Kale helped me to my feet and looked at me. “Are you drunk? You’ve only been off work twenty damn minutes, Ally.”
“Not drunk.” Not yet. “Slightly buzzed.” Not enough.
He shook his head at me. “And here I thought you weren’t a cheap drunk. What are you drinking, anyway?”
My eyes narrowed. “Vokda. Vodaka. Damn it. Vodka. I hate that word!” I had trouble getting it right entirely sober.
Without a word, he went to the kitchen and opened the fridge himself. I kicked my door shut as he pulled out both the pint of vodka and the orange juice bottle. “Shit. Did you forget it’s supposed to be more OJ than vodka?”

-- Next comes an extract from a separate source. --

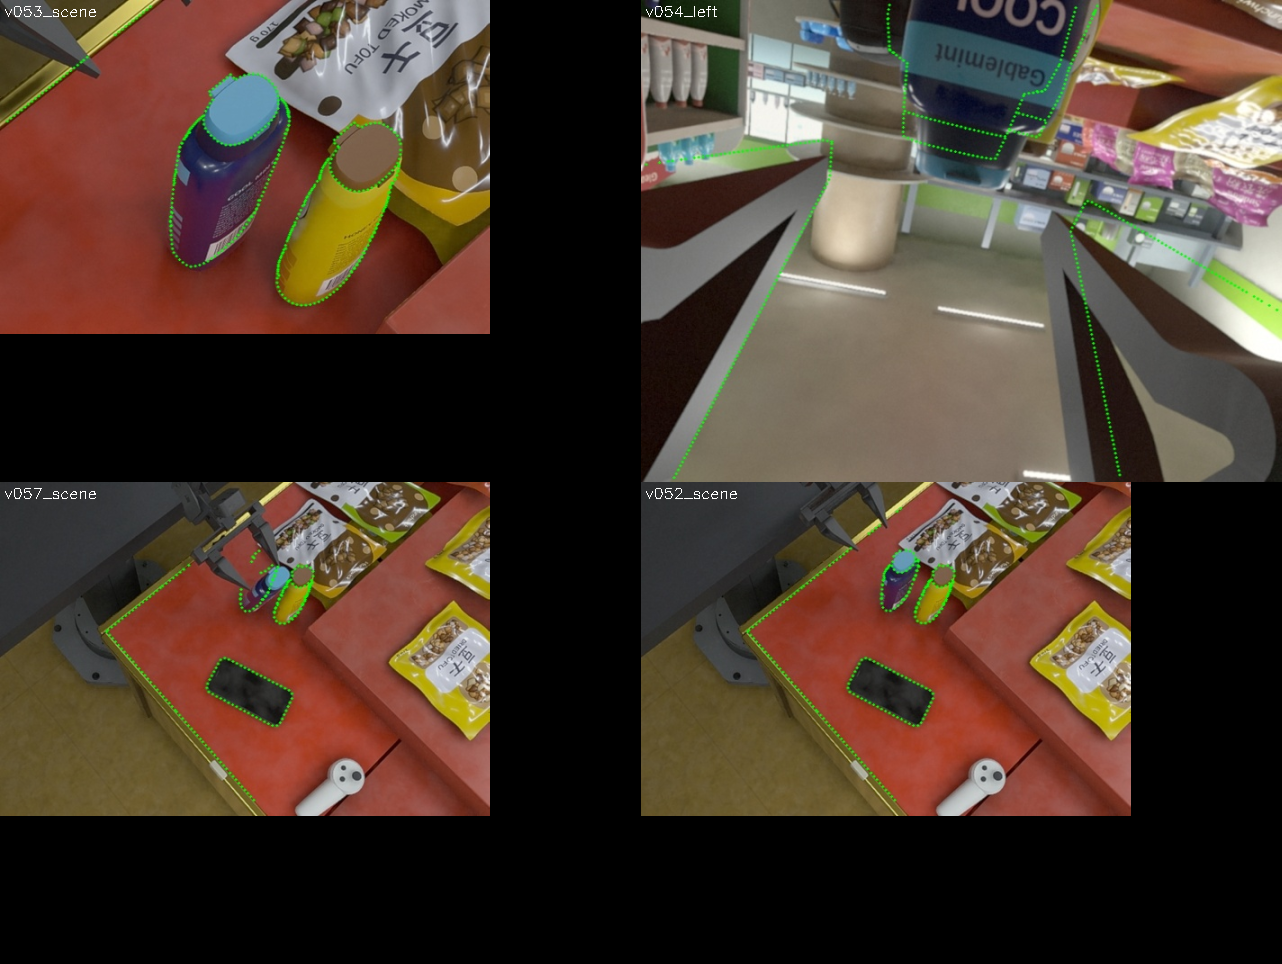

I lifted a shoulder in a shrug and then glanced at the cup I’d spilled. All that wasted goodness. Frowning, I went to the kitchen to get another drink. Kale pulled the bottle back when I reached for it. “Give me my drink.”
“Think you’ve had enough, babe.”
“I don’t think so.” I made a grab for the bottle. Kale, whose balance was obviously not impaired, dodged out of the way easily. “Damn it. This is my apartment and that’s my vodaka—vodka.”
“We need to talk.”
“Any conversation that begins with those words,” I started, attempting—and failing—to grab the bottle again, “is a conversation that can wait.” Never mind that I had used those exact words myself less than an hour ago.
I reached for the vodka again and lost my balance tripping over my own foot. Kale abandoned the bottle on the table to catch me. As soon as I was safe from falling, I ducked out of his arms and grabbed the bottle.
He shook his head. “You’re sneaky, even drunk.”
He sounded annoyed and impressed at the same time, so I decided to focus on the impressed half and grinned.
“Sit down so we can talk.”
“I don’t want to talk. I want to drink.”
“Ally…”
I leaned against the counter for support, pissed that my arms were shaking. “The last couple of days have not been the greatest. Between you and Earl, I just don’t want to think anymore. I don’t want to think about anything.”
“And drinking’s going to help?”
“Without finishing the whole bottle? No.” I couldn’t see where my cup went, so I shrugged, twisted off the lid, and chugged a mouthful straight from the bottle. I winced slightly at the taste. “But for tonight, it beats being alone. It beats everything else.”
And he was ruining my buzz. He wasn’t supposed to be here. No one was.
I took another drink.
Kale grabbed the bottle from my hands and was pouring it down the drain before I could stop him.